Note: The following transcript was transcribed digitally and validated for accuracy, readability and formatting by an OPB volunteer.

Dave Miller: This is Think Out Loud on OPB. I’m Dave Miller.

Terri Andre: So here we are in the control room and the reactor is going to start up for the very first time. It’s September 26, 1944, almost exactly 80 years ago from when we’re speaking now. So the reactor is starting up, all of the brass are here. Enrico Fermi came from Chicago. Crawford Greenewalt from DuPont is here, Leo Sziliard is here. All of the top level scientists. What pressure on the guy sitting in the control room seat, but he knows what he’s supposed to do.

Miller: That engineer’s job, 80 years ago today, was to oversee the controls when the world’s first full-scale nuclear reactor went online at the Hanford Nuclear Reservation. It was the dawn of the nuclear age and while it’s led to advancements in medicine and energy, it was born out of a desperate race. American scientists and engineers and military officials were sprinting to build the most destructive weapon ever created before the Germans had a chance to. The plutonium for the bomb that was dropped on Nagasaki was made at Hanford’s B-Reactor.

We got a tour of the reactor yesterday from Terri Andre. She is the docent with the Manhattan Project National Historical Park that we just heard. The B-Reactor is jointly overseen by the Department of Energy and the National Park Service. But the tours are managed by the DOE. We started in a nondescript hallway.

Andre: The people come off the bus and they come wandering and we tell them that the very first thing they’re going to see is the front face of the reactor. And most people can’t really visualize what that’s going to look like. And as they come around this corner …

Miller: Whoa.

Andre: They see … exactly what you just said. It’s the [makes noise of awe] moment or “wow, look at that.” And what I like to emphasize is this isn’t a movie set. This is the real thing. It is the actual reactor that made plutonium. It was the world’s first full-scale plutonium producing reactor. And here it is. It is immense.

You’re looking up at the front face. It’s about 38 feet tall, 38 feet wide and deep. It’s a huge cube. When you’re looking at it, what you see are 2,004 entry nozzles that have special tubes that go all the way through from one side to the other. But to give you a sense of how massive this is, the center of this is composed of 75,000, 4 feet long blocks of graphite. And each block of graphite is about 4 inches by 4 inches by 4 inches, and then 4 feet long, and they’re all piled together. That’s why we call it a pile. They’re piled together. Enrico Fermi did that back in Chicago. He’s, “We’re piling the graphite. It’s a pile,” and we still call them a pile.

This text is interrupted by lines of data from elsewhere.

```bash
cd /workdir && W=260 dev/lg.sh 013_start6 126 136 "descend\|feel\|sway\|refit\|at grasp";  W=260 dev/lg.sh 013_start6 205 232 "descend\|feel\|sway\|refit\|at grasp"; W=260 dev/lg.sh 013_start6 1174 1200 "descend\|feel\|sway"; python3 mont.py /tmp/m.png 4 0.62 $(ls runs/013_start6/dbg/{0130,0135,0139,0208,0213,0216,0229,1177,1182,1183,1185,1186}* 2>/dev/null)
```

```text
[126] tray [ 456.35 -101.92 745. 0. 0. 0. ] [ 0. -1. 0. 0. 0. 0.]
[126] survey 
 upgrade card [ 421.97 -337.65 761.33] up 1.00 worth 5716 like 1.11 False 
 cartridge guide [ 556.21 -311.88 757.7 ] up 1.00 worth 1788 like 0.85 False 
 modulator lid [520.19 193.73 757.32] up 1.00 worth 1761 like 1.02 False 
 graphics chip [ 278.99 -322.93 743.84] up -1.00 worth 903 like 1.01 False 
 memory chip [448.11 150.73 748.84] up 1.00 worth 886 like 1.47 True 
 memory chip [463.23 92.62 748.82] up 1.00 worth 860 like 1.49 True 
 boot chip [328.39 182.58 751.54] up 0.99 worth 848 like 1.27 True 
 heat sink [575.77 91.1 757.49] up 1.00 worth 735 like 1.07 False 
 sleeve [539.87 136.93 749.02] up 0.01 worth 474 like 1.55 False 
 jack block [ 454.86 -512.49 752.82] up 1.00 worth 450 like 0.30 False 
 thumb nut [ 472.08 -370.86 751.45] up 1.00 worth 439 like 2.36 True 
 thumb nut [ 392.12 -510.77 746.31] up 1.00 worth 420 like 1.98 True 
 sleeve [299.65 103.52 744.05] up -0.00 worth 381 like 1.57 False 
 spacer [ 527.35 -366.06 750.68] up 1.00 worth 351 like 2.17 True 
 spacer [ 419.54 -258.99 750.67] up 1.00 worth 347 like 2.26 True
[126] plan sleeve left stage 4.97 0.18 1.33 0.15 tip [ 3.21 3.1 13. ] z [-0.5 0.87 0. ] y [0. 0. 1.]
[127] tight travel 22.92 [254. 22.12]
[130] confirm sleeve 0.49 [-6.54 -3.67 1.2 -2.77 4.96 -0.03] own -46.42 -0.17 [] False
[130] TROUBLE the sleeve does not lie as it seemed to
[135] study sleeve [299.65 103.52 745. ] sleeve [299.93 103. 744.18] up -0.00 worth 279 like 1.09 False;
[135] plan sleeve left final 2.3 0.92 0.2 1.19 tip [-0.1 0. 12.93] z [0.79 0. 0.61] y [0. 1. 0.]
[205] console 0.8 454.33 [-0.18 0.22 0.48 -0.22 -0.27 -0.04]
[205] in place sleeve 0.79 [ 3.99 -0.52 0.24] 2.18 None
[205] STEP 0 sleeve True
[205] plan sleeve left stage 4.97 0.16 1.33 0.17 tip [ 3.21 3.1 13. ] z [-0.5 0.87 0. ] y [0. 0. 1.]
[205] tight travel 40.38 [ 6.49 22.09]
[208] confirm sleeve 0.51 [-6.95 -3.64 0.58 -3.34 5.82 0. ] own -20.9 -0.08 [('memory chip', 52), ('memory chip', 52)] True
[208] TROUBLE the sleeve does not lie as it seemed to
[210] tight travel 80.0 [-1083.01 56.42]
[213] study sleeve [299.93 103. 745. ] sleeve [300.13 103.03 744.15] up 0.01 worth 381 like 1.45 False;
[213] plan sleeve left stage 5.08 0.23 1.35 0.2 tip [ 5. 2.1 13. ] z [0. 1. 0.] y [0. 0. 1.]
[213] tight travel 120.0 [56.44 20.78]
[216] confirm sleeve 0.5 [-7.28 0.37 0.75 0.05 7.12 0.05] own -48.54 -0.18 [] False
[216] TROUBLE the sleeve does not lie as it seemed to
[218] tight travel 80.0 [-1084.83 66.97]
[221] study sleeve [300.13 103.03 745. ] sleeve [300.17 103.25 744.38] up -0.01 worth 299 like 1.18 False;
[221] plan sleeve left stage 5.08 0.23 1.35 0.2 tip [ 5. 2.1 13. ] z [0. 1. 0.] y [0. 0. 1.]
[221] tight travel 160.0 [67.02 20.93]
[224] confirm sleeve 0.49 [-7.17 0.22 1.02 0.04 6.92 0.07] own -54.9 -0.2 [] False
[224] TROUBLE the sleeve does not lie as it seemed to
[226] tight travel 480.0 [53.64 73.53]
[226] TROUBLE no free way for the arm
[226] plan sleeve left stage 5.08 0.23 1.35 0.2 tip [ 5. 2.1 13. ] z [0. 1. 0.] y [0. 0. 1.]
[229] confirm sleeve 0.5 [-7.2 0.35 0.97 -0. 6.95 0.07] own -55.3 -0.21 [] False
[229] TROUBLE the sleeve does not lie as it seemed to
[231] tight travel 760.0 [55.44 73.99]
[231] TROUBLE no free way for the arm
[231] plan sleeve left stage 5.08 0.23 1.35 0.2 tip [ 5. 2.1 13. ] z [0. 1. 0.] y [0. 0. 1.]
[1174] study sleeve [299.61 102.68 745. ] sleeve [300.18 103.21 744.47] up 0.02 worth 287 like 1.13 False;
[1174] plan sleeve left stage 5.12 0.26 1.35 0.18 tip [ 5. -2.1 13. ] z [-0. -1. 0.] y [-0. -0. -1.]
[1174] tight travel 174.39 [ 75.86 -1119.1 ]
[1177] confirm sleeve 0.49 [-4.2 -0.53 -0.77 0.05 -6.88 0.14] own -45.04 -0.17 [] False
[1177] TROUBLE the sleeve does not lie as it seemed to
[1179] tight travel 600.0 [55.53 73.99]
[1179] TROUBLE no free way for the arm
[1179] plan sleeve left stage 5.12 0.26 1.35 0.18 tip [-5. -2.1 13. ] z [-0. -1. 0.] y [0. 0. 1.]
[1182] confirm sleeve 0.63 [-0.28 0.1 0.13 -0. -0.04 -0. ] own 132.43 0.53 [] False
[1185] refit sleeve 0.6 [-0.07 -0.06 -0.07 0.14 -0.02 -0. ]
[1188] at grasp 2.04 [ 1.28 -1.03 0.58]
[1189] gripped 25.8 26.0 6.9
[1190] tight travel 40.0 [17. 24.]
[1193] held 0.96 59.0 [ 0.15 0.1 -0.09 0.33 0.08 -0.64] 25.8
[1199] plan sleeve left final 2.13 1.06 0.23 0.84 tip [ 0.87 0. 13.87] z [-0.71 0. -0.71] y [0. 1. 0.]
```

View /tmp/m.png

Miller: So you’ve thrown a lot of info out there. But can you explain in very simple terms if possible, the basic idea that Fermi tested out in a much smaller way, that they did here for the first time?

Andre: OK. So they’re creating an environment where uranium can transmute just a minute amount of the uranium fuel that’s inside the reactor. We’re creating an environment that allows it to transmute and go through a few steps. Now, remember back when you were studying the planets, it’s a lot easier to remember the step by step if you remember your planets. So you’ve got uranium and then we have neptunium and then eventually we end up with plutonium. Not every single piece of fuel that’s in there is going to be transmuted through.

So for a visual, think of an elephant, a full grown elephant and that’s gonna be our uranium. By the time we’re done, we’re gonna get a little tiny kitten’s worth of plutonium. So the transmutation process happens, but it needs to be in an environment that allows that to happen.

Miller: Is the rest of the elephant, minus a small kitten, waste?

Andre: A good deal of the leftover material is waste product. It’s a simple process, but it’s also a complicated process and there are a lot of wastes within this whole process. Remember, this was all brand new. I mean, we had just barely identified plutonium, just a very short time before all of this came about. We were in a hurry. We were told that Germany was ahead of us and the people that worked here had a real sense of, we need to get this done and we need to get it done quickly. So whatever waste products there were, were set aside for later. We’re just gonna kick that whole process down the road and we’ll take care of it later.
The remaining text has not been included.